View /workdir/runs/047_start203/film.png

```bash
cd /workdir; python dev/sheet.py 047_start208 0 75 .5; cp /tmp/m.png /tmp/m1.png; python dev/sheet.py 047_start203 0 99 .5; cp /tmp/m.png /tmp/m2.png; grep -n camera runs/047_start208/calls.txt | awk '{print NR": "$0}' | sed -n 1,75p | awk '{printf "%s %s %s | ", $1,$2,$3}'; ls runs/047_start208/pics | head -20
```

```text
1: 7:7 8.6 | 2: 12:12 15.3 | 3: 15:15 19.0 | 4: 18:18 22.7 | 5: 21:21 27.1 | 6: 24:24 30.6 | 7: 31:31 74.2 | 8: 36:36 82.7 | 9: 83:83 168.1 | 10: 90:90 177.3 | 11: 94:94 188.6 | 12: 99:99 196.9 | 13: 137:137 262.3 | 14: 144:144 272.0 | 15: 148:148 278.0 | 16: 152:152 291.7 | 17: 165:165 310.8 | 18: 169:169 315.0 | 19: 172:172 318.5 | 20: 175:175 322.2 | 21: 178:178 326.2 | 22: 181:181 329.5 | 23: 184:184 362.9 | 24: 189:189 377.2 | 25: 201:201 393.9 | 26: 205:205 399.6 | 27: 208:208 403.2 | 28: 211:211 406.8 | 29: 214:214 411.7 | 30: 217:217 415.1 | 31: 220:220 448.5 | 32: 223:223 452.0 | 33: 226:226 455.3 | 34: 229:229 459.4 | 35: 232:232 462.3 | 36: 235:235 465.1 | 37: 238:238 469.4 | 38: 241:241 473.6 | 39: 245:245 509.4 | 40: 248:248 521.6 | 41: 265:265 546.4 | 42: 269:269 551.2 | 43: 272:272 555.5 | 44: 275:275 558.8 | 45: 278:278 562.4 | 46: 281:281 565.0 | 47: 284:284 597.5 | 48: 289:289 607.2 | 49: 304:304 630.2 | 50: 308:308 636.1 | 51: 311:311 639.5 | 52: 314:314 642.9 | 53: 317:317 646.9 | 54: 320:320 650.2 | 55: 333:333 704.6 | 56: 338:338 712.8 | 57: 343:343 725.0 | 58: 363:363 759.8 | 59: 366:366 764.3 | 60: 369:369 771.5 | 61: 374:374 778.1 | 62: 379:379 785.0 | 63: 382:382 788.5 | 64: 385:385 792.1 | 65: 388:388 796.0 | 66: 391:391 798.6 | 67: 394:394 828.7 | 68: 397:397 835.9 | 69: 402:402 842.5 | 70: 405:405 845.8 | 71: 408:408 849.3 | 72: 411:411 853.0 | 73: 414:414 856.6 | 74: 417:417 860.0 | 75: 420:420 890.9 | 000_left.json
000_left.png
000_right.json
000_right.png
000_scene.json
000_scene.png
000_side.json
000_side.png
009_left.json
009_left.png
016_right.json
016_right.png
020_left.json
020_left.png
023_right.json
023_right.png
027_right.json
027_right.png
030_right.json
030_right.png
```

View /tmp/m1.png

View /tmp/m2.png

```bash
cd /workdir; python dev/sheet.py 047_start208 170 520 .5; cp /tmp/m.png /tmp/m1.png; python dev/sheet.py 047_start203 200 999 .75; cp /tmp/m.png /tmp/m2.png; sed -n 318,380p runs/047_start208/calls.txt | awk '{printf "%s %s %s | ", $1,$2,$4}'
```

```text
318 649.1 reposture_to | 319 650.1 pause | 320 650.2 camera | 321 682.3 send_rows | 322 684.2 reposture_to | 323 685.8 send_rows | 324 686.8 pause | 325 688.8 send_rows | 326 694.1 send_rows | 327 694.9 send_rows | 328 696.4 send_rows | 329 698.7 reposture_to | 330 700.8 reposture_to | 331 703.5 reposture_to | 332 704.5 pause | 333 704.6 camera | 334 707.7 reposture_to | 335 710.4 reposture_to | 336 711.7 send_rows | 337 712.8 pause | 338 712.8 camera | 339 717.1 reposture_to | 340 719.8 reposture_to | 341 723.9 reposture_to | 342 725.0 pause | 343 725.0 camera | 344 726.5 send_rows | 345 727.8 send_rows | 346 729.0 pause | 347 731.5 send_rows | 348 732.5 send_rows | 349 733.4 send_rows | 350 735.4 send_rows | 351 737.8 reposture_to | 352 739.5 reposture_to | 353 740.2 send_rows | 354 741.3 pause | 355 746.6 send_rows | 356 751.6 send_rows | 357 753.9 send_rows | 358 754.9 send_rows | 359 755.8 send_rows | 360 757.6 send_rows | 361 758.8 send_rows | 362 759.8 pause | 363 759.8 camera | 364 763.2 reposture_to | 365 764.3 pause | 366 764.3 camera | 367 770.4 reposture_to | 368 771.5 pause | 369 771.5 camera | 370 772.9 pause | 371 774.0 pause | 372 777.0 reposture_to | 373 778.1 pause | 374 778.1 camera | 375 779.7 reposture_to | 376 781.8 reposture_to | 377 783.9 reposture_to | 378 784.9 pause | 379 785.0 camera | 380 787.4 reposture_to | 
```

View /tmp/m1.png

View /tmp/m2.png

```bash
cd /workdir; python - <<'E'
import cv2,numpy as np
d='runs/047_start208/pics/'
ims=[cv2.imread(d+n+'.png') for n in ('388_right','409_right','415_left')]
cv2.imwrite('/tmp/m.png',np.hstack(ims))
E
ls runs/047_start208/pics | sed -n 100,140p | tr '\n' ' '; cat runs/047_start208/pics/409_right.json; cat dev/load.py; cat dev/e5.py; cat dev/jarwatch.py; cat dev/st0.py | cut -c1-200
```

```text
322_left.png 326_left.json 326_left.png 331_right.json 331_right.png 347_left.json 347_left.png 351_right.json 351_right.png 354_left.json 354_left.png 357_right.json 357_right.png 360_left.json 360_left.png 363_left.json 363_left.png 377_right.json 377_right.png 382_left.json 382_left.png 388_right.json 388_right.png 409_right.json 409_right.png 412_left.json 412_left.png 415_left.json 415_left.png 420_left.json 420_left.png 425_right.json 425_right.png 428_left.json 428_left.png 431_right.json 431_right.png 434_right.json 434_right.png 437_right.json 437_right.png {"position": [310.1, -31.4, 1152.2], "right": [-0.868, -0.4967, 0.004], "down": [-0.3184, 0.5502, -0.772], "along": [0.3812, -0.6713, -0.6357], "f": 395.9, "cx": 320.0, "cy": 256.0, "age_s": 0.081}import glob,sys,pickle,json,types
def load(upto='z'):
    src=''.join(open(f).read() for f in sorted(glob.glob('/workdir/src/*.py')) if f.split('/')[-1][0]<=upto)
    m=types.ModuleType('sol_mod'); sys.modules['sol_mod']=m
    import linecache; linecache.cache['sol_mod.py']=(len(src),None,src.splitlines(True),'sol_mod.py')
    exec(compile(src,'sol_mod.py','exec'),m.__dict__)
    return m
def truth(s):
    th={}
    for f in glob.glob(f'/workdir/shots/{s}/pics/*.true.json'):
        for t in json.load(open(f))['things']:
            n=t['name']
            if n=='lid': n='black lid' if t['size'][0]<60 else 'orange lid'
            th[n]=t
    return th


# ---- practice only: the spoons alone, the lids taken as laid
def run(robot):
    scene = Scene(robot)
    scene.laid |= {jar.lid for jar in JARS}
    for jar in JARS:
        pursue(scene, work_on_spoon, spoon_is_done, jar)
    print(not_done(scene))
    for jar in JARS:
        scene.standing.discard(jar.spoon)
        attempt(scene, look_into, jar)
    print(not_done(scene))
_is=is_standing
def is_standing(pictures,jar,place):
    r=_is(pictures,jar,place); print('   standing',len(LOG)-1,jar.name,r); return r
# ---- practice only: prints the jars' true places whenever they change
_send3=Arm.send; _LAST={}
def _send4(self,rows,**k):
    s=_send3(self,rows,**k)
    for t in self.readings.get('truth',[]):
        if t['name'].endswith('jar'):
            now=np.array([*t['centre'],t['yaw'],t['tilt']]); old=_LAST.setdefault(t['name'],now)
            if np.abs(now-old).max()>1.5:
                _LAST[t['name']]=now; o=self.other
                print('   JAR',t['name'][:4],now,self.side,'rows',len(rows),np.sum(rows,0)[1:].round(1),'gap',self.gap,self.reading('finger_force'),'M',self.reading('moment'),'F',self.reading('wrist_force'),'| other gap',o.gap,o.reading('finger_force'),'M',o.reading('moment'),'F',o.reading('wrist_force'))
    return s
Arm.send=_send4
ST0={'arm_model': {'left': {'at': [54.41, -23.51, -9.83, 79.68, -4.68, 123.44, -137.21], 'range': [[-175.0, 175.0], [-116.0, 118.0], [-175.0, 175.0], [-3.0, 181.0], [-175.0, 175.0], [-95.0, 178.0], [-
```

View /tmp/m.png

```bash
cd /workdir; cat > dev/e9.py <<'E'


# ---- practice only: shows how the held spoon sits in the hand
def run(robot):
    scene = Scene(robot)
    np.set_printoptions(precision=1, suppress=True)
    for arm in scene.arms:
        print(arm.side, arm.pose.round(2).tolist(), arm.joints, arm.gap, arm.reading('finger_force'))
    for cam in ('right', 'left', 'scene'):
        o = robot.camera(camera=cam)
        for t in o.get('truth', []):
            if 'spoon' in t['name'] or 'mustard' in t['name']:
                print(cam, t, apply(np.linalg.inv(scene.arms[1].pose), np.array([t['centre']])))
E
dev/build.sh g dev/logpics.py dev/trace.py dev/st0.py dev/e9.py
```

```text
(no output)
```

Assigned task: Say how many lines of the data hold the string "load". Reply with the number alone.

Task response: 3